The design of a single data source makes communication between react components easier and facilitates unified management of the state.
According to Redux's documentation, the only way to change the state is to trigger an action (an object that can describe what happened), which means that we cannot directly modify the state, instead we can forward the action to tell the store that we have the intention to change the state. The store object provides very few APIs, only 4 methods:
store.dispatch(action)store.subscribe(listener)store.getState()replaceReducer(nextReducer)
With these APIs it is easy to see that the store does not directly provide the SetState () method.
In addition, because of its large use of concepts such as pure function and plain object (reducer and action creator are pure function,state and action is plain object) this Qualitative will be a very good guarantee.

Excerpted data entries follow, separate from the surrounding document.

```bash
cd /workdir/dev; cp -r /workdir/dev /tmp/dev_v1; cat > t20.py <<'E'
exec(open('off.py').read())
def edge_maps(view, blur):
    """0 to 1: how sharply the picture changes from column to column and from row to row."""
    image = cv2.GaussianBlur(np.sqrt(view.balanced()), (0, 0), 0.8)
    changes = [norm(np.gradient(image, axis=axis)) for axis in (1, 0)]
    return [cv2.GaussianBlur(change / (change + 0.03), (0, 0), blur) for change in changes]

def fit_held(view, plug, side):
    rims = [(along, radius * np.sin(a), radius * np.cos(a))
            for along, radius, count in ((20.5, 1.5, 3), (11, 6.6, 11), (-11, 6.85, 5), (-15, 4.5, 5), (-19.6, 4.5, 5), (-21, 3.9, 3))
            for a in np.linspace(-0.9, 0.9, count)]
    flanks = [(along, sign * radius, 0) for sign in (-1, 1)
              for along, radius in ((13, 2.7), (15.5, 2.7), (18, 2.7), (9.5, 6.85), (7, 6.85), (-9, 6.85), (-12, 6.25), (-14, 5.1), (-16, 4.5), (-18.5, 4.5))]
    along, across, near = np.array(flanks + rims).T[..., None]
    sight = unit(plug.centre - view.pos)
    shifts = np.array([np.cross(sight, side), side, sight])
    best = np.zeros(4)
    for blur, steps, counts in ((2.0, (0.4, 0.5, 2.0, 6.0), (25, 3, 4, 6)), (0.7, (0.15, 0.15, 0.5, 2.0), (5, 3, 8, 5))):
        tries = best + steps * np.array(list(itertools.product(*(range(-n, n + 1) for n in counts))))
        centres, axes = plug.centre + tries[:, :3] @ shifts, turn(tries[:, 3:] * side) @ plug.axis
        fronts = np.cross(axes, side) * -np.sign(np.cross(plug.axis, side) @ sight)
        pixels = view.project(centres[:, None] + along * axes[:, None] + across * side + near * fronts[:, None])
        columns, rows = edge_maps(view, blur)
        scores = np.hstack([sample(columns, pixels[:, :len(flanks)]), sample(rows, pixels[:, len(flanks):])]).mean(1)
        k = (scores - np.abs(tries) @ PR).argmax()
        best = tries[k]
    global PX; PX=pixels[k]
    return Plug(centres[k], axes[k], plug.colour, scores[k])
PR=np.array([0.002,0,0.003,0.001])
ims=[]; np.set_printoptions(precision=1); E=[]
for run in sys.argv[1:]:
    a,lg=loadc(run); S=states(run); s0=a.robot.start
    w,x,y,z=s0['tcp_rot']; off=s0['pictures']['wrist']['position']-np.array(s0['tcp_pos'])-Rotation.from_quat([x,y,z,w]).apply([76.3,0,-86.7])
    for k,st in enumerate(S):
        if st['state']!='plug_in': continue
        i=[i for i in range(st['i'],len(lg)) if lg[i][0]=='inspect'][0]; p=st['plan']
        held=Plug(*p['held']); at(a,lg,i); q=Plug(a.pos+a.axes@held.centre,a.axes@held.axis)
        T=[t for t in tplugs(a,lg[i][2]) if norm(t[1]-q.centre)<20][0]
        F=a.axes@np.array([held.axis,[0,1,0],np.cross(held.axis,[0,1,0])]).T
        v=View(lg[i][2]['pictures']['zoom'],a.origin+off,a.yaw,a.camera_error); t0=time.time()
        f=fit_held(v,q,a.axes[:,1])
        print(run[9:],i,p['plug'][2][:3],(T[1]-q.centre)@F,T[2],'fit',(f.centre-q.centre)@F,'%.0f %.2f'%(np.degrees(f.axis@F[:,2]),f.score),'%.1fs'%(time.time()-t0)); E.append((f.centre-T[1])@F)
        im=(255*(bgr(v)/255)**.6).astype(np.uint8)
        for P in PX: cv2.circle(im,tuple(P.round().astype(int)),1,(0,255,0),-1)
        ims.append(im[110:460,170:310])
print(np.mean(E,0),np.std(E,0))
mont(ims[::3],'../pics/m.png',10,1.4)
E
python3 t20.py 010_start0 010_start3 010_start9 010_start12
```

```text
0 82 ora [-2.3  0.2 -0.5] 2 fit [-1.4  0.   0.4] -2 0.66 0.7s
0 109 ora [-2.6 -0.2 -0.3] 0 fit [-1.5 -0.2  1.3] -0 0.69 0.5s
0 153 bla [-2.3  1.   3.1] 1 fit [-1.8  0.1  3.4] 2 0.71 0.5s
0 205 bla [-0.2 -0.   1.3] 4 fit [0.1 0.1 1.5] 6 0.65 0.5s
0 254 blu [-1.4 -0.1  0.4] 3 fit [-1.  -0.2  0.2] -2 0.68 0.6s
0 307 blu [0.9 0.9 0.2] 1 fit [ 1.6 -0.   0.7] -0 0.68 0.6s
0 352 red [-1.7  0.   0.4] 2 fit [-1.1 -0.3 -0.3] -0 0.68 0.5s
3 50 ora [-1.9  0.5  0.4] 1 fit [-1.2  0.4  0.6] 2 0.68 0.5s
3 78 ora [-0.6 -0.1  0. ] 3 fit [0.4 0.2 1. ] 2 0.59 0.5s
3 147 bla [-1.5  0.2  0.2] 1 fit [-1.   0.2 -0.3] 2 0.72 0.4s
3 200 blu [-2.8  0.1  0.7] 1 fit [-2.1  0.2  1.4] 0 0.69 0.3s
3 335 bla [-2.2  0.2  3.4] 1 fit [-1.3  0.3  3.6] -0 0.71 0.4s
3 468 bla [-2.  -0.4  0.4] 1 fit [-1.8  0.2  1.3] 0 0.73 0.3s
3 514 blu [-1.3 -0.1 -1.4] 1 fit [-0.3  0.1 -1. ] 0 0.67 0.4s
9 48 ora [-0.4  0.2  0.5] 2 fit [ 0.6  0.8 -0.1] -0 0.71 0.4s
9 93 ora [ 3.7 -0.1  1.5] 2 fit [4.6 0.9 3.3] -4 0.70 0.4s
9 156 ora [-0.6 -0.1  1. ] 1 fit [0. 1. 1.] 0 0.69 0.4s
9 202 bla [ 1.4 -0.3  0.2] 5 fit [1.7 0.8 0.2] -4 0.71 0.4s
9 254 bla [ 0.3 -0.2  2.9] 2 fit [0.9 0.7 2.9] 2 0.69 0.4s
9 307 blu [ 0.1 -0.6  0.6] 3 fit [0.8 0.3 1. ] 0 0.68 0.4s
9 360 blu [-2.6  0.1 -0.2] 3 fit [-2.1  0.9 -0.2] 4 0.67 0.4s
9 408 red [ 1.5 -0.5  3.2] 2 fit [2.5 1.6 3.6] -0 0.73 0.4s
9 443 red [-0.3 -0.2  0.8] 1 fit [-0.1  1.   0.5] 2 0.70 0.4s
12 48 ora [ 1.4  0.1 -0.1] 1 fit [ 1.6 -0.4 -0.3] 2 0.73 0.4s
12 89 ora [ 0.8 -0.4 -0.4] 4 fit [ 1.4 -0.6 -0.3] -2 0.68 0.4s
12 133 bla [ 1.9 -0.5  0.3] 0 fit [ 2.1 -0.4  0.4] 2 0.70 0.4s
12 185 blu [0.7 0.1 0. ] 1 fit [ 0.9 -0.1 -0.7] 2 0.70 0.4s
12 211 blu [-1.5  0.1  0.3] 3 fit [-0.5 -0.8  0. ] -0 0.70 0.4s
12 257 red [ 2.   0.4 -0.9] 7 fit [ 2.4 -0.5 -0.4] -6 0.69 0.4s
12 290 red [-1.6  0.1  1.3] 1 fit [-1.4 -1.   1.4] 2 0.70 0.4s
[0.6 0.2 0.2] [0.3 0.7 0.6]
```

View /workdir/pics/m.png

Understand action, Reducer
An example of an action:
var action = { type: ‘ADD_USER‘, user: {name: ‘Dan‘}};// 假设store对象已经通过Redux.createStore()创建store.dispatch(action);
In this code, the action is passed to the store through the dispatch () method. Action is essentially a JavaScript generic object. We agreed that an action must use a Type field of type string to represent the action that will be performed. In most cases, the type is defined as a string constant. When your application is growing in size, it is recommended that you use a separate module or file to hold the action.
import { ADD_TODO, REMOVE_TODO } from ‘../actionTypes‘
As described earlier, Redux does not allow direct changes to the state, it must be forwarded by the action to tell the store that this is the intention to change the status. Reducer is the role that plays the intent of handling the forwarded action and can change the state of the function. A reducer accepts the current state as a parameter by returning the new state to change the original state:
var someReducer = function(state, action) { ... return state;}
Since reducer is a pure function, it is important to note:
- Do not allow network calls or database query operations inside the REDUCER function
- It can't change its parameters.
The advantage of this is that each time the same function is called, the same value can be passed to the same result. Other parts of the system do not have side effects.
First Redux Store
Use Redux.createstore () to create a store, and pass all the reducers as parameters to it, with a reducer as an example:
var userReducer = function(state=[], action) { if (action.type === ‘ADD_USER‘) { var newState = state.concat([action.user]); return newState; } return state;}// 创建一个store,并且将reducer作为参数传递给它var store = Redux.createStore(userReducer);// 将action传递给store,告诉store我们有改变状态的意向store.dispatch({ type: ‘ADD_USER‘, user: {name: ‘cpselvis‘}});
What happens after the above code is run:
- Store is created
- Reducer determines that the value of the initial state is an empty array
- Action is forwarded to store
- Reducer adds newuser to the state and returns it to the update store
With this code you can see that the reducer function was actually executed 2 times, once when the store was created, once the action was forwarded. Also note: Redux expects that the REDUCER function will always return a new state. At this point the result:
store.getState(); // => [{name: ‘cpselvis‘}]
With this example, you can summarize the workflow of Redux
Here, the problem with the one-way data flow for state, component-I, reducer, is finished. In a nutshell: After the react component gets the data (such as an AJAX request), then creates an action notification store I have this intention to change state, and then reducers (an action may correspond to multiple reducer, It can be understood that the action is the subject of the subscription, there may be multiple subscribers) to handle this intent and return the new state, and the store will then collect all the reducer state and finally update the state.